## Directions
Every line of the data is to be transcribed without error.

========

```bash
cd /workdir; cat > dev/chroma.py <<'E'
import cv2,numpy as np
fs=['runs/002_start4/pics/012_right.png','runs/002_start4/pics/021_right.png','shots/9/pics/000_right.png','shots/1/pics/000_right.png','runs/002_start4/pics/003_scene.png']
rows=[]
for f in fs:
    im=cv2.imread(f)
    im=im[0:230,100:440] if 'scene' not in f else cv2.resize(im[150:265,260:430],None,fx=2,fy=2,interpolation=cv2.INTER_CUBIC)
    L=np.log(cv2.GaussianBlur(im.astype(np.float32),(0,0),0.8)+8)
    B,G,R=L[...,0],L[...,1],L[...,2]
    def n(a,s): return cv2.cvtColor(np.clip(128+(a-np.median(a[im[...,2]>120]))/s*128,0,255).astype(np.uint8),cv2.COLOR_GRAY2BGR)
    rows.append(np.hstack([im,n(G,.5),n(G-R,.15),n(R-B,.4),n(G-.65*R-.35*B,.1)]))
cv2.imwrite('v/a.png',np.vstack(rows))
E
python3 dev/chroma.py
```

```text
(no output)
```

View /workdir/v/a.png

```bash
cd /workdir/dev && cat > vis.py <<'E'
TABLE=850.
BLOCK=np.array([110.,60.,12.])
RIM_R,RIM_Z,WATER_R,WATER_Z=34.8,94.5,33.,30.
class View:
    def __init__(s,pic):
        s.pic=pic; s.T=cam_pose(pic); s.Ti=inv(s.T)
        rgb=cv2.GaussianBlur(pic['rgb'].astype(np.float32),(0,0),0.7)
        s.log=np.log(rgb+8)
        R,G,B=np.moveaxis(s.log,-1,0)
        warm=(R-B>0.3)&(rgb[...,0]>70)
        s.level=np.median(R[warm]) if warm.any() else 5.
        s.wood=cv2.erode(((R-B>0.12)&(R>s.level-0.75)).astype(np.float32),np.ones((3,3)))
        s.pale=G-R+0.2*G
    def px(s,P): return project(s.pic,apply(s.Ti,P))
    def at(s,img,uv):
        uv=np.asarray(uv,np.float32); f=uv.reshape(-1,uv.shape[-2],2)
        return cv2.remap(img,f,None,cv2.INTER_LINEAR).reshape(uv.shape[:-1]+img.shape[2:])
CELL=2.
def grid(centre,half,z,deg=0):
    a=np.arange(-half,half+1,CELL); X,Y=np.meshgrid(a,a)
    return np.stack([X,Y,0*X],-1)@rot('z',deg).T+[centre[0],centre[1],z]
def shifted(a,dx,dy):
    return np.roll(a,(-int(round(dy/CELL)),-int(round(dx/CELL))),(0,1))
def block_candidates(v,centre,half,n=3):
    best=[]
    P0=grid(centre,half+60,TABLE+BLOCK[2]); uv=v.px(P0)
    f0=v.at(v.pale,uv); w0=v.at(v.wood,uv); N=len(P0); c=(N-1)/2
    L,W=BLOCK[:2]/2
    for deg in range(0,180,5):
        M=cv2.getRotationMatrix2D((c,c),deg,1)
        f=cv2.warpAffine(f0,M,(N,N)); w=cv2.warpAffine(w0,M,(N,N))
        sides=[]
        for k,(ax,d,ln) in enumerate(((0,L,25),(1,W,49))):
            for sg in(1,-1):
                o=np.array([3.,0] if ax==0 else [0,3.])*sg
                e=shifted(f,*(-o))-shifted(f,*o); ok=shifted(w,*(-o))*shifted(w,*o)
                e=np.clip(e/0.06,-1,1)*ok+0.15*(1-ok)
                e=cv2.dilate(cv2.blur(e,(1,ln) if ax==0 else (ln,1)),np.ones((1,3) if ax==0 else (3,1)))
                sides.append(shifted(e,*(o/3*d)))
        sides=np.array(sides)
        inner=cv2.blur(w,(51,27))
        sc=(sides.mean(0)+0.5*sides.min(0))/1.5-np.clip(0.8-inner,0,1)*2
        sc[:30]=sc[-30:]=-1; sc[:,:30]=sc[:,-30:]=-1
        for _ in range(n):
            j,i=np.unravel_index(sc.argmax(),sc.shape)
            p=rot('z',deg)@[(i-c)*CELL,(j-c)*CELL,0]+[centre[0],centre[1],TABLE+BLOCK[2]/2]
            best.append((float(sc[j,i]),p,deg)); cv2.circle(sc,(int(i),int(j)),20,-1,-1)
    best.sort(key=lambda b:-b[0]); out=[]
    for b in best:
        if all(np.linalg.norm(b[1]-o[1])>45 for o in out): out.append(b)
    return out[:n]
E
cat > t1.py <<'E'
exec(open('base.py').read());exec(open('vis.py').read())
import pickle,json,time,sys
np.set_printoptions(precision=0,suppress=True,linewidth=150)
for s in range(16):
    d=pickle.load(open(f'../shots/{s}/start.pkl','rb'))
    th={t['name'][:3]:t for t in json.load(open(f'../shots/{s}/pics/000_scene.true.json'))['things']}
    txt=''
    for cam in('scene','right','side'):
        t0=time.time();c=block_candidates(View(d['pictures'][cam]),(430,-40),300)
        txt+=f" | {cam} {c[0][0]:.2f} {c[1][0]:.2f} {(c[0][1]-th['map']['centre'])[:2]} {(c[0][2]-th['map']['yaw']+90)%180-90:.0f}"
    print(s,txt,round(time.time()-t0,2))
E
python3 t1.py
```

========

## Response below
```bash
cd /workdir; cat > dev/chroma.py <<'E'
import cv2,numpy as np
fs=['runs/002_start4/pics/012_right.png','runs/002_start4/pics/021_right.png','shots/9/pics/000_right.png','shots/1/pics/000_right.png','runs/002_start4/pics/003_scene.png']
rows=[]
for f in fs:
    im=cv2.imread(f)
    im=im[0:230,100:440] if 'scene' not in f else cv2.resize(im[150:265,260:430],None,fx=2,fy=2,interpolation=cv2.INTER_CUBIC)
    L=np.log(cv2.GaussianBlur(im.astype(np.float32),(0,0),0.8)+8)
    B,G,R=L[...,0],L[...,1],L[...,2]
    def n(a,s): return cv2.cvtColor(np.clip(128+(a-np.median(a[im[...,2]>120]))/s*128,0,255).astype(np.uint8),cv2.COLOR_GRAY2BGR)
    rows.append(np.hstack([im,n(G,.5),n(G-R,.15),n(R-B,.4),n(G-.65*R-.35*B,.1)]))
cv2.imwrite('v/a.png',np.vstack(rows))
E
python3 dev/chroma.py
```

```text
(no output)
```

View /workdir/v/a.png

```bash
cd /workdir/dev && cat > vis.py <<'E'
TABLE=850.
BLOCK=np.array([110.,60.,12.])
RIM_R,RIM_Z,WATER_R,WATER_Z=34.8,94.5,33.,30.
class View:
    def __init__(s,pic):
        s.pic=pic; s.T=cam_pose(pic); s.Ti=inv(s.T)
        rgb=cv2.GaussianBlur(pic['rgb'].astype(np.float32),(0,0),0.7)
        s.log=np.log(rgb+8)
        R,G,B=np.moveaxis(s.log,-1,0)
        warm=(R-B>0.3)&(rgb[...,0]>70)
        s.level=np.median(R[warm]) if warm.any() else 5.
        s.wood=cv2.erode(((R-B>0.12)&(R>s.level-0.75)).astype(np.float32),np.ones((3,3)))
        s.pale=G-R+0.2*G
    def px(s,P): return project(s.pic,apply(s.Ti,P))
    def at(s,img,uv):
        uv=np.asarray(uv,np.float32); f=uv.reshape(-1,uv.shape[-2],2)
        return cv2.remap(img,f,None,cv2.INTER_LINEAR).reshape(uv.shape[:-1]+img.shape[2:])
CELL=2.
def grid(centre,half,z,deg=0):
    a=np.arange(-half,half+1,CELL); X,Y=np.meshgrid(a,a)
    return np.stack([X,Y,0*X],-1)@rot('z',deg).T+[centre[0],centre[1],z]
def shifted(a,dx,dy):
    return np.roll(a,(-int(round(dy/CELL)),-int(round(dx/CELL))),(0,1))
def block_candidates(v,centre,half,n=3):
    best=[]
    P0=grid(centre,half+60,TABLE+BLOCK[2]); uv=v.px(P0)
    f0=v.at(v.pale,uv); w0=v.at(v.wood,uv); N=len(P0); c=(N-1)/2
    L,W=BLOCK[:2]/2
    for deg in range(0,180,5):
        M=cv2.getRotationMatrix2D((c,c),deg,1)
        f=cv2.warpAffine(f0,M,(N,N)); w=cv2.warpAffine(w0,M,(N,N))
        sides=[]
        for k,(ax,d,ln) in enumerate(((0,L,25),(1,W,49))):
            for sg in(1,-1):
                o=np.array([3.,0] if ax==0 else [0,3.])*sg
                e=shifted(f,*(-o))-shifted(f,*o); ok=shifted(w,*(-o))*shifted(w,*o)
                e=np.clip(e/0.06,-1,1)*ok+0.15*(1-ok)
                e=cv2.dilate(cv2.blur(e,(1,ln) if ax==0 else (ln,1)),np.ones((1,3) if ax==0 else (3,1)))
                sides.append(shifted(e,*(o/3*d)))
        sides=np.array(sides)
        inner=cv2.blur(w,(51,27))
        sc=(sides.mean(0)+0.5*sides.min(0))/1.5-np.clip(0.8-inner,0,1)*2
        sc[:30]=sc[-30:]=-1; sc[:,:30]=sc[:,-30:]=-1
        for _ in range(n):
            j,i=np.unravel_index(sc.argmax(),sc.shape)
            p=rot('z',deg)@[(i-c)*CELL,(j-c)*CELL,0]+[centre[0],centre[1],TABLE+BLOCK[2]/2]
            best.append((float(sc[j,i]),p,deg)); cv2.circle(sc,(int(i),int(j)),20,-1,-1)
    best.sort(key=lambda b:-b[0]); out=[]
    for b in best:
        if all(np.linalg.norm(b[1]-o[1])>45 for o in out): out.append(b)
    return out[:n]
E
cat > t1.py <<'E'
exec(open('base.py').read());exec(open('vis.py').read())
import pickle,json,time,sys
np.set_printoptions(precision=0,suppress=True,linewidth=150)
for s in range(16):
    d=pickle.load(open(f'../shots/{s}/start.pkl','rb'))
    th={t['name'][:3]:t for t in json.load(open(f'../shots/{s}/pics/000_scene.true.json'))['things']}
    txt=''
    for cam in('scene','right','side'):
        t0=time.time();c=block_candidates(View(d['pictures'][cam]),(430,-40),300)
        txt+=f" | {cam} {c[0][0]:.2f} {c[1][0]:.2f} {(c[0][1]-th['map']['centre'])[:2]} {(c[0][2]-th['map']['yaw']+90)%180-90:.0f}"
    print(s,txt,round(time.time()-t0,2))
E
python3 t1.py
```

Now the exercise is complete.